Photo courtesy of Jonathan Kalb

Q: What are some of your proudest accomplishments?

A: I have a traveling museum show up right now [called] When the Water Rises,” going from the Louisiana State Uuniversity Museum of Art in Baton Rouge, Louisiana, and traveling to the San Angelo Museum of Art in Texas, the University of Tampa in Florida, the Mennelo Museum in Orlando, Florida; then on to the Palmer Museum in State College, Pennsylvania. I’m very proud of that show because it brings my concerns about what’s happening in the environment to the forefront. Had I had the talent to be a politician or a scientist, I would have used those platforms for activism, but I do have a set of skills I’ve been developing over 40 years that I can use as my bully pulpit to bring those issues to a larger public and that’s what I’m doing with these shows.

Q: What work of art are you most proud of? Why?

A: I’m probably most proud of the painting “Camp Bedlam,” which is the centerpiece of the “When the Water Rises” show.
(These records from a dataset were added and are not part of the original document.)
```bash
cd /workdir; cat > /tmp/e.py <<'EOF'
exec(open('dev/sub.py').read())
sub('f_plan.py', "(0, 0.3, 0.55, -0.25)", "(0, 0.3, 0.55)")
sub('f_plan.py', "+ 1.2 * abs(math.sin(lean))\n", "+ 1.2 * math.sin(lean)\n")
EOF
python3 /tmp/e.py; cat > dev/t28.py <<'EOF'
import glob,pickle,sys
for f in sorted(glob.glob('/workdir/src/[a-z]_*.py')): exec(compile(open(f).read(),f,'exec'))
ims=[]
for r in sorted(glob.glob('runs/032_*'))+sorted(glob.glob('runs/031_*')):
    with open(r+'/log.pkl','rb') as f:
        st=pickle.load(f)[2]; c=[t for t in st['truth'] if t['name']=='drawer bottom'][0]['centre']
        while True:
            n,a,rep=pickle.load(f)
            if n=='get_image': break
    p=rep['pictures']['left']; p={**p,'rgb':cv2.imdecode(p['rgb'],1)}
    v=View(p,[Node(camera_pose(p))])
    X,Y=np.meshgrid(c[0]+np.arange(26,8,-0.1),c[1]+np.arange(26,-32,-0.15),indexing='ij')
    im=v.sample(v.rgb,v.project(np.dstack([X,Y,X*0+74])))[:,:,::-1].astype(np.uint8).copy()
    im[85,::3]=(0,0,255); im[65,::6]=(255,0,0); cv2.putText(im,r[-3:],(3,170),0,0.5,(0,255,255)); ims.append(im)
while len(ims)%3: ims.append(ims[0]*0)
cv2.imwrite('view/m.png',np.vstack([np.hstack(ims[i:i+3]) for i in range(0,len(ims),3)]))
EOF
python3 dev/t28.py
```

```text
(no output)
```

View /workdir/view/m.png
It’s a diptych and depicts an imagined space—a kind of post-apocalyptic world where folks have taken to the trees and created a provisional habitat for themselves there using the detritus from the old world – soggy mattresses, old appliances from TV sets to washers and dryers—to create a new kind of living experience. The message behind the piece is that life goes on, the good and the bad of it, but we will find ways to survive and adapt.